Entretanto, depois de vários dias de formatação e edição da "obra inédita", voltou novamente ao pc, ligou a impressora, instalou a pen, reviu uma última vez e dirigiu a seta para o pequeno simbolo da impressora. A impressora deu-lhe  aquele sinal estridente, tinha recebido a ordem.

Uma folha, duas, folhas... a primeira impressão terminou nas cento e nove páginas.
Ooops!!!! Eram cento e dez!... Oh não!... Grande catástrofe! Sentiu-se como se tivesse sido apunhalada por ela mesma!!

 Respirou fundo mais uma vez, de maneira a sentir-se mais calma, emendou o errou (quase insignificante) e retomou a impressão...

***

A maior decepção que se sofre acontece sempre que as espectativas ultrapassam a noção da realidade... Quando algo corre mal ou se desvia da linha, qualquer coisa, mesmo a mais despercebida, assemelha-se sempre a uma grande catástrofe!!
Por ora, os ponteiros continuam a contar, não acabou ainda o tempo, a ampulheta ainda está longe de ser virada, há que continuar a impressão.

... No fundo, no fundo... Amélia acredita! Apesar dos obstáculos continua a apegar-se às letras e chama por elas todos os dias. E acredita naquilo que ela considera até ser um disparate. Não e só o "amor que é o maior disparate do mundo", mas enfim!! É uma tola!! Uma grande tola esta menina pequenina!



Mais tarde, à moda antiga, muito, muito antiga, Amélia senta-se à secretária - já a noite irá longe - não com a companhia de uma vela de cera quase sem cera como ela gostaria mas Amélia olha as estrelas lá no alto azul-escuro do céu, respira fundo e escreve. O quê? Qualquer coisa... o que lhe vai na alma, provavelmente, ou algo que viu, algo que lhe tocou profundamente, sei lá eu! Eu nem sei do que falo!!

1 comentário:

Ana R. disse...

Recordo-me de uma noite, quente e demasiado tranquila, em que Amélia sobressaltada pelo êxtase na busca da obra perfeita, desabafa comigo a sua mais recente revolta para com todo um sistema informático, toda a sua ira para com uma obra que devia estar perfeita e que afinal tem algo que a torna na pior de todas, na mais horrível e inaceitável…. Coisa que era obviamente errada.
Amélia estava numa busca obsessiva pela perfeição, algo tão sublime desvaneceu-lhe esse seu encantamento.
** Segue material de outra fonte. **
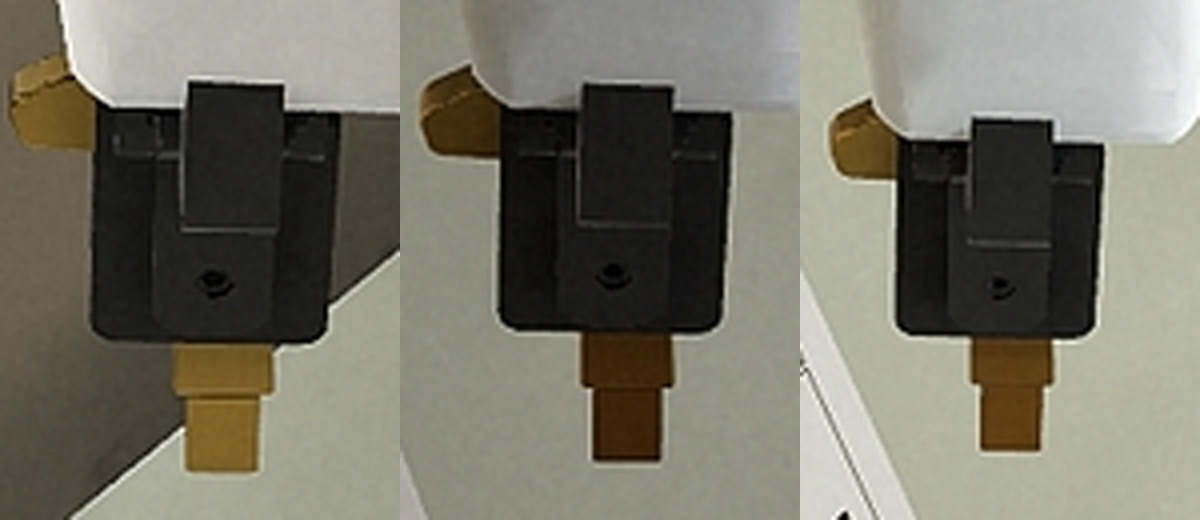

Amélia, talvez submersa pela sua excitação na busca da sua obra prima, não quis saber sequer que com esse seu acto de revolta e busca pela perfeição acabou de desperdiçar um bem tão precioso como uma folha de papel.
Espero, e tenho fé, que Amélia tenha tomado consciência que esse seu acto de egoísmo e egocentrismo não passou despercebido pela mãe natureza, e como forma de reconciliação espero que Amélia dê a essas folhas uma última oportunidade de serem úteis. Peço a Amélia dê a essas folhas a oportunidade de desempenharem realmente o seu verdadeiro papel enquanto objectos preciosos para com a sociedade.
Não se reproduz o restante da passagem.